Wednesday, March 28, 2007

Anniversaries

So, we are now past the various celebrations of the 200 years since the abolition of the slave trade, and what a jolly time we have had! Everyone slagging everyone else off for not celebrating the right things (it wasn't the end of slavery, don't y' know?), or not celebrating the right people (it wasn't all Wilberforce, don't y' know?).

The thing is, I sympathise with the guy who got up in Westminster Abbey yesterday to berate everyone present. I don't totally agree with him, but I do sympathise - after all, didn't the Church of England, the Monarchy the British Government and indeed most of British industry benefit from the slave trade and ongoing slavery for more than thirty years after the abolition of the transatlantic trade? Not much repentance for that in the service, as far as I could see. And didn't these profiteers on the back human misery all get compensation for the loss of their slaves (the slaves, of course, got nothing)?

The history of how this and other Western nations treated the people of Africa so appallingly lives with us to this day. Where is the greatest poverty and social deprivation to be found in the UK and the USA? - largely among the descendants of salves. Which groups are still excluded, treated as less than human and subject regular individual and institutional abuse? - yeah, you got it again. And yes, where is the slave industry still flourishing? - well actually not just in Africa this time - how about Eastern Europe, Asia, Latin America, etc, etc. It's spreading! But where is poverty getting worse? - umm, there you are again, Africa. And who is still getting rich off the poverty of Africans and slaves? - ah yes, that'd be us again.
Plus ca change, plus c'est la mem cholse.

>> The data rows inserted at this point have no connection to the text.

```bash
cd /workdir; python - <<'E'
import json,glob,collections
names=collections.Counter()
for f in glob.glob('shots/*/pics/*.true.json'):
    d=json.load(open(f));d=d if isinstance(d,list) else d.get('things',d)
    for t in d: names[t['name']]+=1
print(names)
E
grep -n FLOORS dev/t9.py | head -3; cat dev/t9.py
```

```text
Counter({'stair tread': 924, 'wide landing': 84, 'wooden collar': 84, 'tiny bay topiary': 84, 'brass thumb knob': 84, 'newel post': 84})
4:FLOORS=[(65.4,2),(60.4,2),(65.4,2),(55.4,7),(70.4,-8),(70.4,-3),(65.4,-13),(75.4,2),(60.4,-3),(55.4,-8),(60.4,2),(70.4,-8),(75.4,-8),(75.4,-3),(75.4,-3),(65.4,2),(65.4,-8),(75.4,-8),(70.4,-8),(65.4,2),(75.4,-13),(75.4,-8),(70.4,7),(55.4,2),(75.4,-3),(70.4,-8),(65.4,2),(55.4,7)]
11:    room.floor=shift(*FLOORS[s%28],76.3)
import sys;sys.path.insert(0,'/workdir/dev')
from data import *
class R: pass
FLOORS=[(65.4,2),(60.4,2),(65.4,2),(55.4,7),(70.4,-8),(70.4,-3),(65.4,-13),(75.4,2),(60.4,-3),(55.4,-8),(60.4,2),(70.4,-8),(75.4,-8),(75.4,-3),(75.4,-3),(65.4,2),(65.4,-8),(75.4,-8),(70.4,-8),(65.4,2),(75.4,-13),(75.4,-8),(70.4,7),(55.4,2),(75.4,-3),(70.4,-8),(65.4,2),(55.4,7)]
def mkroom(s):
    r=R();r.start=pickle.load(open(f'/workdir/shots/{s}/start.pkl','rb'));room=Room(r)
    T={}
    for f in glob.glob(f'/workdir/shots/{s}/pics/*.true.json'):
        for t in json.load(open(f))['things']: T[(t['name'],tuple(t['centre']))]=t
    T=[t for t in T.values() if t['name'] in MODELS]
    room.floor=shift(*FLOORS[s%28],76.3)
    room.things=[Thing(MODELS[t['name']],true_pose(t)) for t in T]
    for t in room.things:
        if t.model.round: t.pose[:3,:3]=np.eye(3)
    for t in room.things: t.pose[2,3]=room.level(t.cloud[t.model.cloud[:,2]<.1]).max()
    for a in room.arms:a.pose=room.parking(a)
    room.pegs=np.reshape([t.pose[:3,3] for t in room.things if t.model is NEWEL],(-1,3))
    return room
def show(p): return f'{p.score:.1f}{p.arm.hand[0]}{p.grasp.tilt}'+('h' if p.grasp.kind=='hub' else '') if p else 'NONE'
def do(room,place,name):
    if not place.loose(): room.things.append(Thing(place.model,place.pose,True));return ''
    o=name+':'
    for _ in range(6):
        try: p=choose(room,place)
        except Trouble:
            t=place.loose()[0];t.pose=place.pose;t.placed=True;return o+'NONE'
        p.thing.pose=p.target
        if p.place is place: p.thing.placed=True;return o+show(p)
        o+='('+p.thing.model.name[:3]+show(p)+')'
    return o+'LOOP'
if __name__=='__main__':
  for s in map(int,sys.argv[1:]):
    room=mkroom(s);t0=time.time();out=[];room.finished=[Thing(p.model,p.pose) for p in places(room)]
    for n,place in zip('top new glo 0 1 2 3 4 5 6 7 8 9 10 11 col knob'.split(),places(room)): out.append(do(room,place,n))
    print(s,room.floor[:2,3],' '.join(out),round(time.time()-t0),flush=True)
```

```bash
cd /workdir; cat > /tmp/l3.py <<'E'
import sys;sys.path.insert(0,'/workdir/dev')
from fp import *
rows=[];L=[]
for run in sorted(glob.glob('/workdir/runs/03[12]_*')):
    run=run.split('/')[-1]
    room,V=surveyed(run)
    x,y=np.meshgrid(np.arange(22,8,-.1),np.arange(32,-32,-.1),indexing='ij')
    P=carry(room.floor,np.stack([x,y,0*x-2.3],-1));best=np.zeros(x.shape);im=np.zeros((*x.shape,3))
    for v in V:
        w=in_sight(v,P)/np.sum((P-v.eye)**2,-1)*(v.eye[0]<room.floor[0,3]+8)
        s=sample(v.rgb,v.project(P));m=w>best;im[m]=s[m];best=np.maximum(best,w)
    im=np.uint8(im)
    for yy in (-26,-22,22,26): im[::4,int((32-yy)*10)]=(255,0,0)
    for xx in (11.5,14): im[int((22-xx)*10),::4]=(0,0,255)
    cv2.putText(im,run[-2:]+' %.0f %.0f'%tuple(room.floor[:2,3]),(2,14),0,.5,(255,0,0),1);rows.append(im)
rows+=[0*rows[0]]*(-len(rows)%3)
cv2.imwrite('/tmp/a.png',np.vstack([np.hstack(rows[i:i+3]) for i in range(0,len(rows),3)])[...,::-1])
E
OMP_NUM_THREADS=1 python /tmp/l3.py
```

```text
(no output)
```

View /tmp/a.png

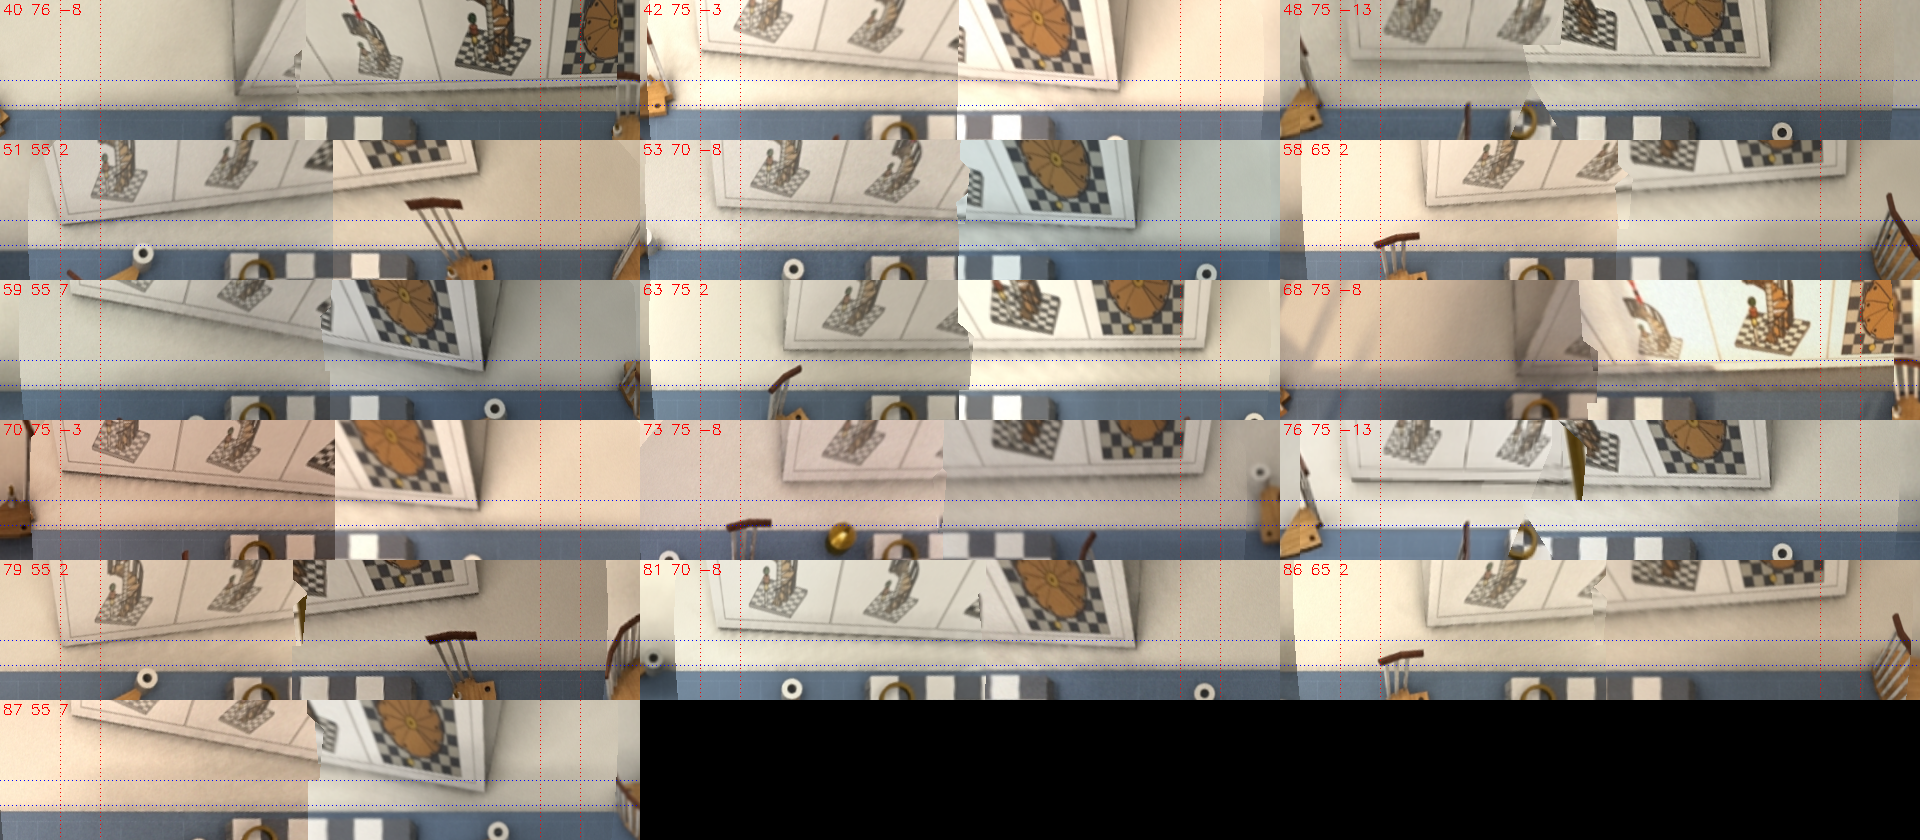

So maybe I did not totally agree with the protester yesterday - but he had a point. Poverty and slavery and racism and injustice are still with us - Wilberforce did not abolish them. He may have won one small battle two centuries back, but the war is far from over. No wonder so many of those of African descent feel uncomfortable and alienated from the celebrations this year. Maybe we need to ask the question that Wilberforce and the abolitionists asked - are we happy to grow in wealth and power at the expense of others living in poverty and misery? And if not, what are we going to do to change that?

If the controversy over these celebrations should teach us anything, it is that we cannot afford to stop asking these two questions of ourselves - and seeing them spur us into action.

(Am I getting a bit pious here? Quick! - get me back to baby pooh!)